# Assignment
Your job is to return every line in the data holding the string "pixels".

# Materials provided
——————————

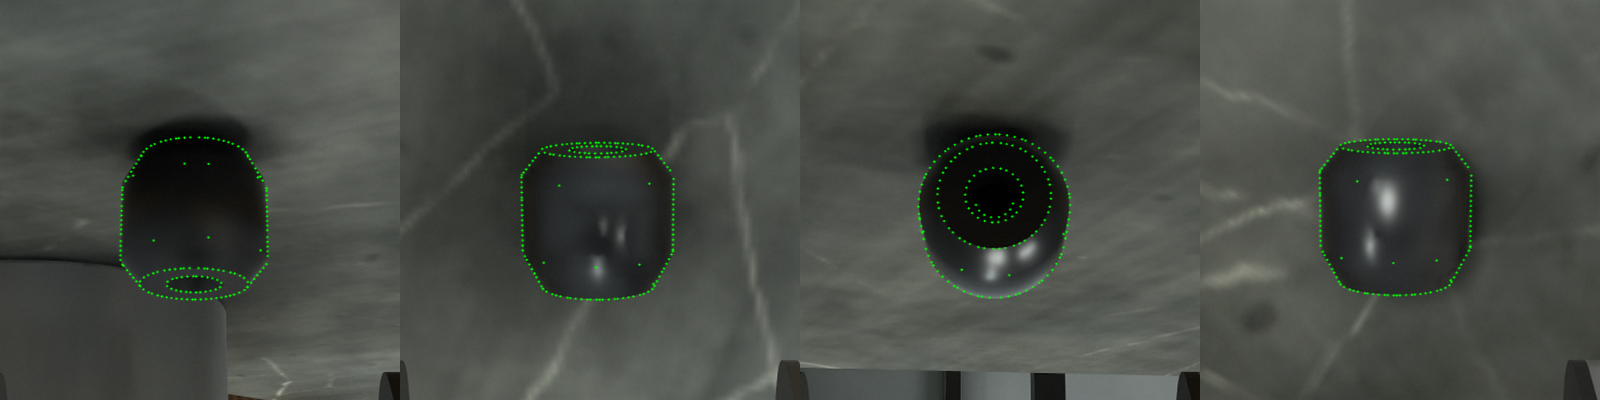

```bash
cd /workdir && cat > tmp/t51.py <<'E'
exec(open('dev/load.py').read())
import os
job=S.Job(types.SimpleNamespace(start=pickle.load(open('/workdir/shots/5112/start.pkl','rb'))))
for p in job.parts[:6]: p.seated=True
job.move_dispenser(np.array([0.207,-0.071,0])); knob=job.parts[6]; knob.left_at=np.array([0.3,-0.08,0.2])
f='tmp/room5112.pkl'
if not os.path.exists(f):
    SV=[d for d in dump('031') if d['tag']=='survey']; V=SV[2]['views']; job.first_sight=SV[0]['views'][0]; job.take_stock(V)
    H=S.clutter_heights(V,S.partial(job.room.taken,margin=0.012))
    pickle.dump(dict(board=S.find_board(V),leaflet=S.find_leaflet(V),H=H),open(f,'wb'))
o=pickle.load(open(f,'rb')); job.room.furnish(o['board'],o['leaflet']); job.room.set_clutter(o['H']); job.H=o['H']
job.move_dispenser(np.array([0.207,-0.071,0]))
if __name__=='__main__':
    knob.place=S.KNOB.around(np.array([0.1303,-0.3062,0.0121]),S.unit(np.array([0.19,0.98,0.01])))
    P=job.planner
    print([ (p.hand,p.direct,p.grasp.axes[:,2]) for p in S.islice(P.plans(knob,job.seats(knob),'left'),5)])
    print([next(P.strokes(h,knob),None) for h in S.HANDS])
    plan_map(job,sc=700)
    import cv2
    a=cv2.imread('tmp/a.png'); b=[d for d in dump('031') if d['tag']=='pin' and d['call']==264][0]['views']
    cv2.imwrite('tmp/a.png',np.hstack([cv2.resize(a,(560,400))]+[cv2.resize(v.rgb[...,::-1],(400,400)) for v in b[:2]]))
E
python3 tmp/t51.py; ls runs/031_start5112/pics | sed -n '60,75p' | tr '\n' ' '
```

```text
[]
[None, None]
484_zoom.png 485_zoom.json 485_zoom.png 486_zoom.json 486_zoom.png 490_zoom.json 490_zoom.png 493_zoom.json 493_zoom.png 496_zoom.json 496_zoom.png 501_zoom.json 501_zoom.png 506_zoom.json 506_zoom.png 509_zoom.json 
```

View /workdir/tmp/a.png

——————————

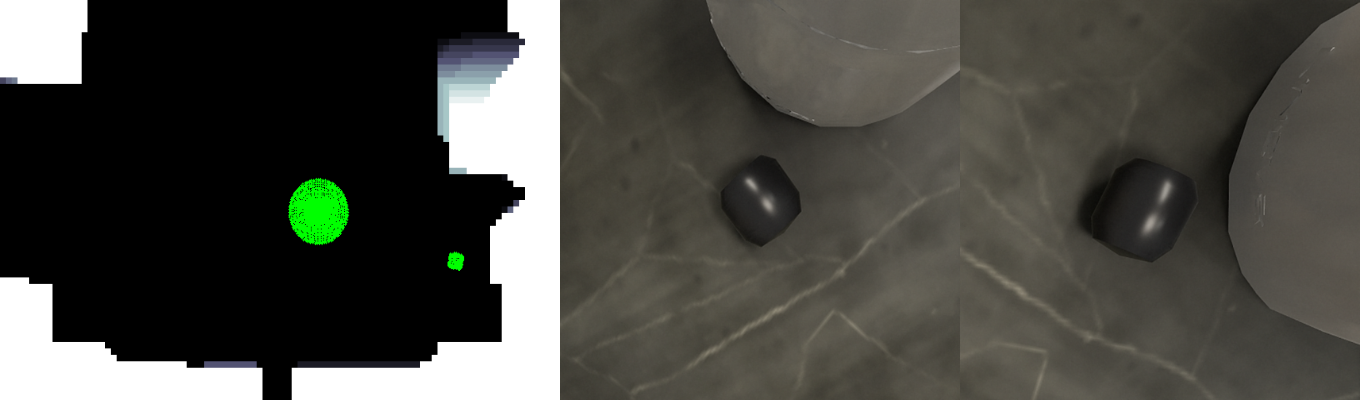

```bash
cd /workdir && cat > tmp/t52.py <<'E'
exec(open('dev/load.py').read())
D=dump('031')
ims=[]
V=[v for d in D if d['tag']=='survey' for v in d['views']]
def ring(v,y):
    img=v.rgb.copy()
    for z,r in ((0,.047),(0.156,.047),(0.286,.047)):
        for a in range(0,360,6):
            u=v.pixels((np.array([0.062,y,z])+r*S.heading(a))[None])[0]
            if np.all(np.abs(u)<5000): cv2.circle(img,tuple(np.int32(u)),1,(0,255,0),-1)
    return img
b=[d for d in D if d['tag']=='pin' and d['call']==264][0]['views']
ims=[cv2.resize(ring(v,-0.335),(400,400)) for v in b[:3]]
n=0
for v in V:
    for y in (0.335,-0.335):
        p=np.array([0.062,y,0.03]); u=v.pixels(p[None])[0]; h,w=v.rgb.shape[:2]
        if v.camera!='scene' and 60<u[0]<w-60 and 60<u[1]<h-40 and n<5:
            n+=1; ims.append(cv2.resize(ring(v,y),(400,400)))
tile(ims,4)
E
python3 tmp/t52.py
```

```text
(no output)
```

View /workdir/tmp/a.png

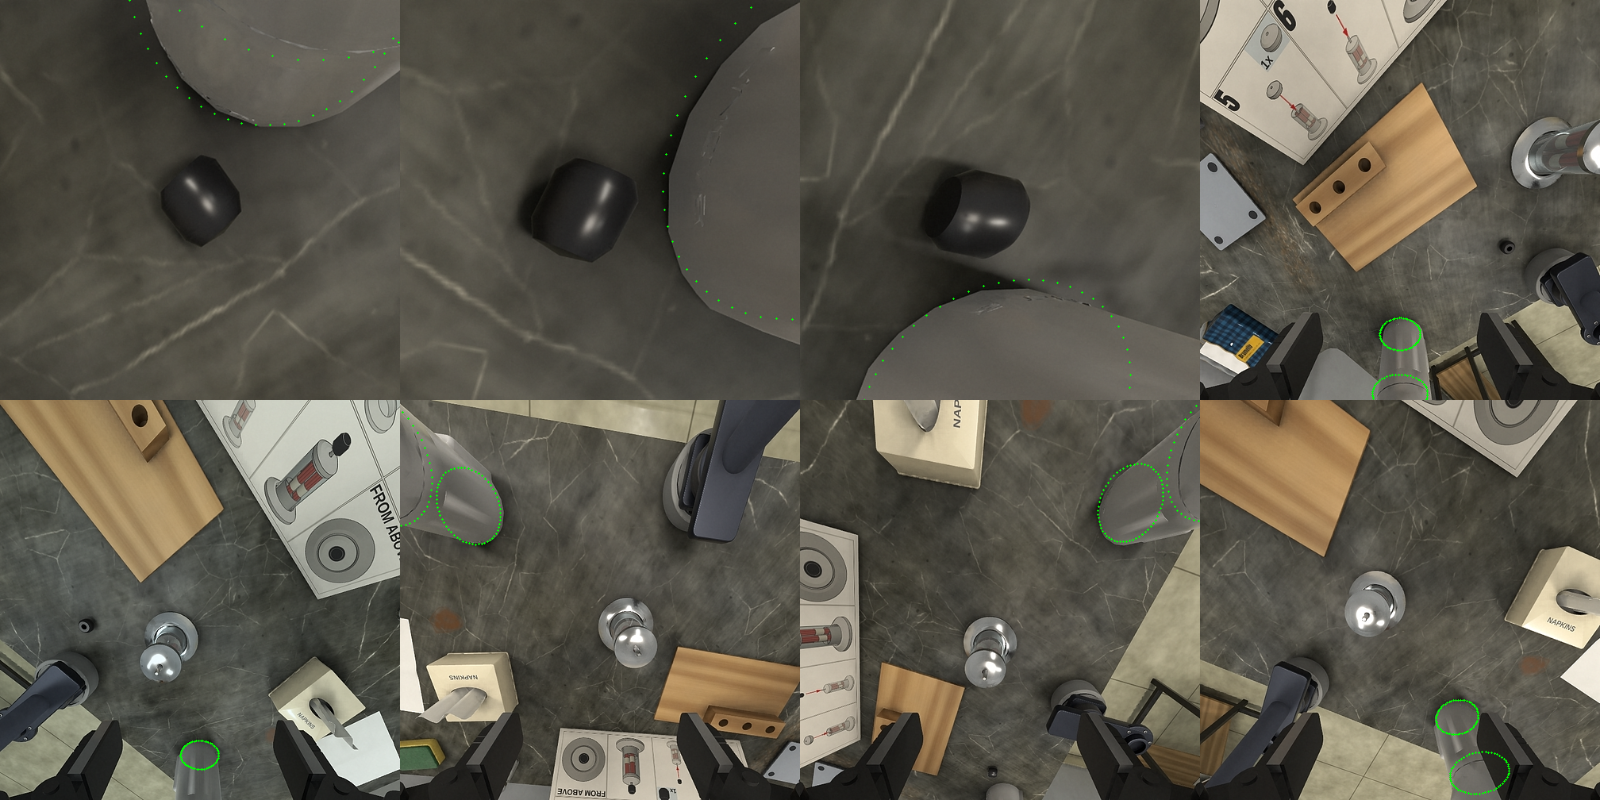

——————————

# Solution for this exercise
            u=v.pixels((np.array([0.062,y,z])+r*S.heading(a))[None])[0]
        p=np.array([0.062,y,0.03]); u=v.pixels(p[None])[0]; h,w=v.rgb.shape[:2]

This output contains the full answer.